Unprecedented supply disruption: Hormuz blockade reshapes Middle East oil landscape
Despite policy expectations temporarily suppressing prices, physical supply shocks remain severe. The Strait of Hormuz is the world’s most important oil transit route. According to Kpler data, about 13 million barrels/day are transported through it in 2025, accounting for about 31% of the world’s seaborne oil. Since the outbreak of war, several tankers have been attacked, and most owners have proactively avoided the route, drastically reducing traffic to a trickle.
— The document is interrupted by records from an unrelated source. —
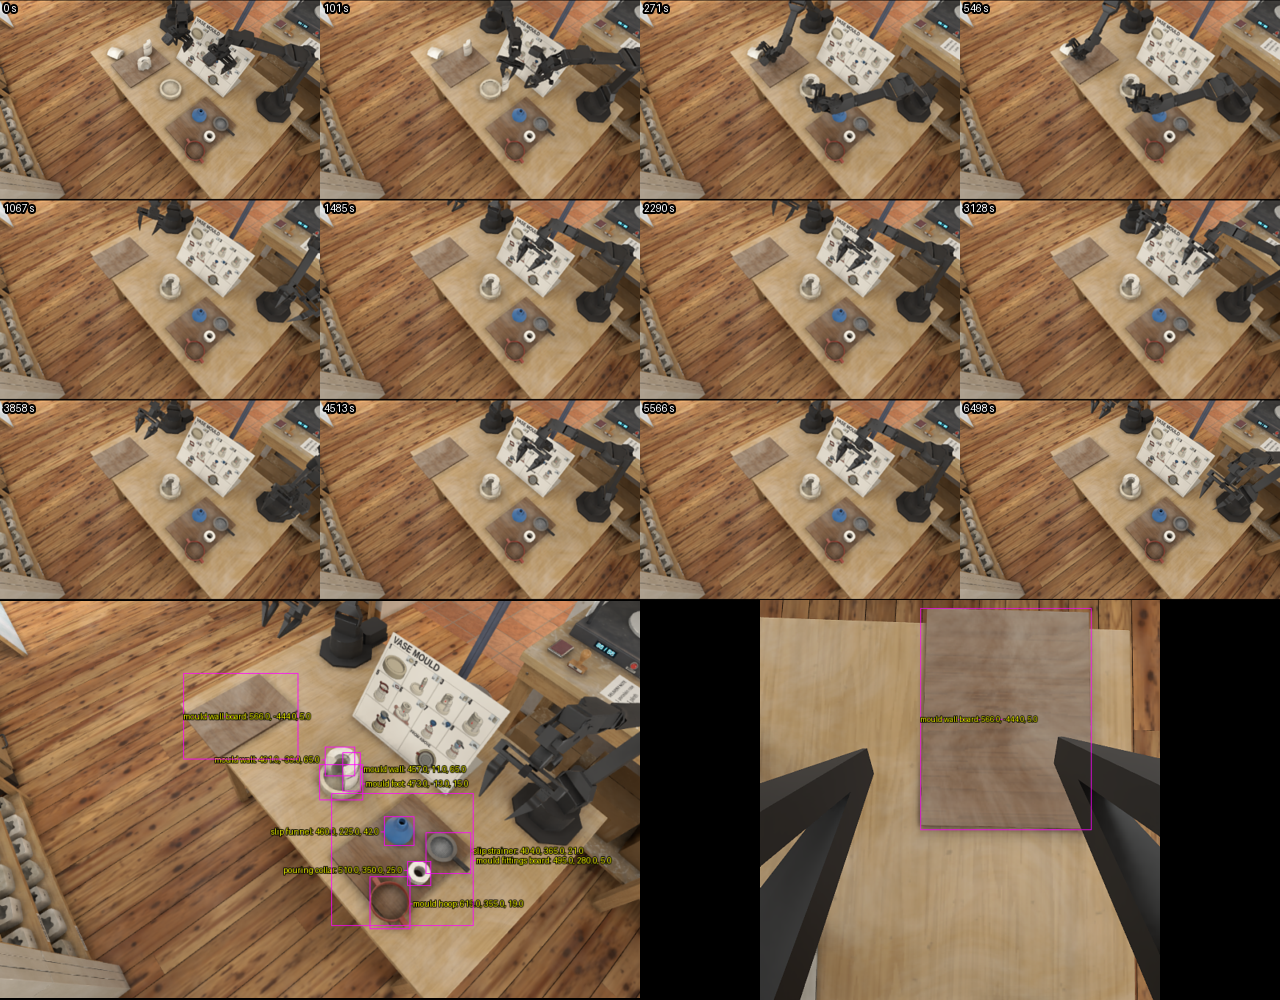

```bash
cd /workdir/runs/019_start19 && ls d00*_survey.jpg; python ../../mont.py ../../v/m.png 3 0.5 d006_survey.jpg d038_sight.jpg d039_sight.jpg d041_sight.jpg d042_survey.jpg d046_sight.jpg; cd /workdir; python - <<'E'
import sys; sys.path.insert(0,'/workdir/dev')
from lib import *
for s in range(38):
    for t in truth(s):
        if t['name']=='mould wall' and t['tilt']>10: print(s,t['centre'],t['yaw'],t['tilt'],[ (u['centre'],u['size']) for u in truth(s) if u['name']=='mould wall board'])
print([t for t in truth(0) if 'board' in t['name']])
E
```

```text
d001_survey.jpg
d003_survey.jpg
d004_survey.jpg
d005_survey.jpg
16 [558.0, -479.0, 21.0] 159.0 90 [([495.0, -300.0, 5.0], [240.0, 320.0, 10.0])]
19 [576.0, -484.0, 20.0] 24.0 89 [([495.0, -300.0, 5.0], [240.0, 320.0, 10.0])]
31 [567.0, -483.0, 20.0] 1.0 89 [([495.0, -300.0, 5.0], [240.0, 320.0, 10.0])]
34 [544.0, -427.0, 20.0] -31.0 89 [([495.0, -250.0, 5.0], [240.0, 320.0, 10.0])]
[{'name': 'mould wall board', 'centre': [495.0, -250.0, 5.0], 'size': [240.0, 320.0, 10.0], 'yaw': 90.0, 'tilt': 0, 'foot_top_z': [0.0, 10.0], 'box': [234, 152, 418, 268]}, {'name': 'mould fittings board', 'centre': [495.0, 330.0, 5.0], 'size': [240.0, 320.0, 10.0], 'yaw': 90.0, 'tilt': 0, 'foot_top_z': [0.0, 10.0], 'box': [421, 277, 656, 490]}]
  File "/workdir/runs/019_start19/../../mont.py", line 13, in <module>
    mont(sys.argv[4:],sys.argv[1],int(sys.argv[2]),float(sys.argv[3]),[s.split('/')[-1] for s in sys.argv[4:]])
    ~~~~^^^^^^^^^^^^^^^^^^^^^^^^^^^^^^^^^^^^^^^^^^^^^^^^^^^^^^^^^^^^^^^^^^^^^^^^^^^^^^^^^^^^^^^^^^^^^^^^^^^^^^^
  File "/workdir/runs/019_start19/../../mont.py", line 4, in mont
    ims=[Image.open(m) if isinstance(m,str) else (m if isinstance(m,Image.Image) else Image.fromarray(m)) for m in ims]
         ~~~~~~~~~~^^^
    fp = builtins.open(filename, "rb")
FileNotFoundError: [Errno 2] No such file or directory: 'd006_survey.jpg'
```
Saudi Aramco CEO Amin Nasser warned Tuesday the war will have "catastrophic consequences" for the market, saying "although we’ve experienced supply disruptions in the past, this is the biggest crisis the region’s oil and gas industry has ever faced."
Nasser said Aramco is accelerating the use of west coast routes for oil transshipment, and its east-west pipeline's daily 7 million barrel capacity "should run at full load in a few days."
Media said Saudi oil exports are rerouting to the Red Sea, with at least 25 VLCCs heading to Saudi’s Red Sea port Yanbu. Kpler data and media tanker tracking aggregations show Yanbu’s terminal exports have jumped to about 1.6 million barrels/day so far this month, well above the recent average of 1.1 million barrels/day.
Meanwhile, UAE’s largest refinery has suspended operations as a precaution following a nearby drone attack.
Rapidan Energy president Bob McNally says markets are currently betting this situation won’t last long, but warns not to underestimate its scale. He said: “For decades, traders have assumed no country would be allowed to blockade the Strait. Seeing it really happen is ‘totally catastrophic and completely unexpected.’”
Market divergence: optimism and uncertainty coexist
Current oil price trends reflect a tug-of-war between two very different scenarios. Goldman Sachs estimates that if Persian Gulf exports fall by 15 million barrels/day for 30 days, Brent could drop to $72-$76/barrel; if a similar disruption continues for 60 days, prices might stabilize at $89-$93/barrel — still well above pre-war levels.
Thu Lan Nguyen, head of commodities and FX research at Deutsche Bank, said: "Everything depends on how the Iran situation unfolds. If the war ends within two weeks, I expect oil prices to fall further."
However, ceasefire prospects remain highly uncertain.
On Tuesday, Trump also said he "won’t stop until the enemy is completely, decisively defeated." According to Xinhua, US Defense Secretary Hegseth said at a Pentagon briefing Tuesday that the day would be the "highest intensity" strike day in the operation, deploying the largest number of fighters and bombers for attacks on Iranian targets backed by "more precise and higher-quality intelligence than ever."
Andy Lipow, president of Lipow Oil Associates, takes a cautious view: “We need to observe how Iran responds to President Trump’s comments, and whether Iran will attack any oil infrastructure in the next few hours.”
Kenny Zhu, Global X research analyst, pointed out, "The Iran conflict remains a dynamically evolving event, with no clear sign of ending yet." When, and how, the Hormuz Strait disruption ends remains unresolved.